Dass die Protestierenden dennoch nie mit Gewalt reagierten, sei die größte Stärke der Bewegung gewesen. „Das ist für mich das eigentliche Wunder von Hainburg“, sagt Rosenberger. Er selbst musste von einem Arrestwagen aus eine brutale Szene mitansehen. „Ein Aktivist stand auf einer Wiese, sang die Bundeshymne und hielt die österreichische Fahne hoch. Plötzlich ging ein Polizist auf ihn los und schlug mit einem Knüppel zu. Dann band er die Fahne um den Hals des Mannes und schleifte ihn damit über eine Wiese.“ 19 Menschen wurden verletzt.
Grenzen überwunden
Noch am selben Abend gingen 40.000 Demonstranten in Wien auf die Straße, um ihre Empörung über das Vorgehen der Exekutive zu zeigen. Der Geist von Hainburg, er hatte keine Bevölkerungsschicht unberührt gelassen und sogar Parteigrenzen überwunden. Ein Novum in Österreich, das die Politik in Knie zwang.

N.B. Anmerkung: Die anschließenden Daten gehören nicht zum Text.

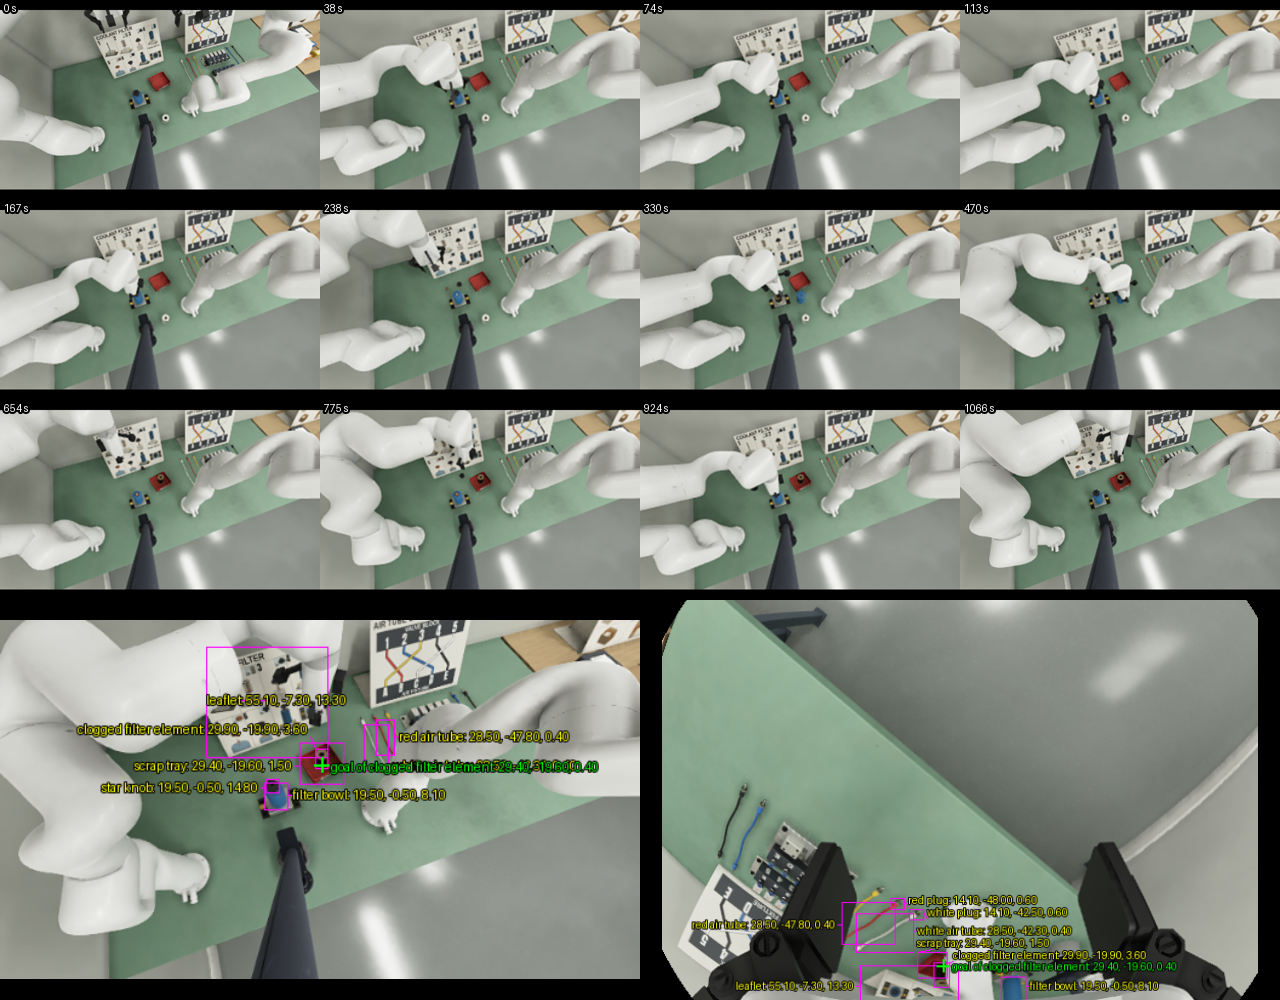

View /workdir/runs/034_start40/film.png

„Es geht nicht mehr um Wohlfahrt alleine, sondern auch um Wohlbefinden“, musste SPÖ-Bundeskanzler Fred Sinowatz, der bis dahin eisern am Kraftwerksbau festgehalten hatte, erkennen. Und er rief am 22. Dezember den Weihnachtsfrieden aus. Am 2. Jänner stoppte das Höchstgericht nach einer Beschwerde die Arbeiten. Im März 1985 hatten fast 354.000 Menschen das Konrad-Lorenz-Volksbegehren unterzeichnet. Elf Jahre später genehmigte der Nationalrat die Errichtung des Nationalparks Donauauen.
„Wir hätten nie gedacht, dass wir das bewirken würden“, gibt Rosenberger zu. Wer heute mit dem Boot durch die Au fährt, ist dankbar. Dafür, dass die Au-Besetzer vor 40 Jahren der Natur dennoch die Mauer machten.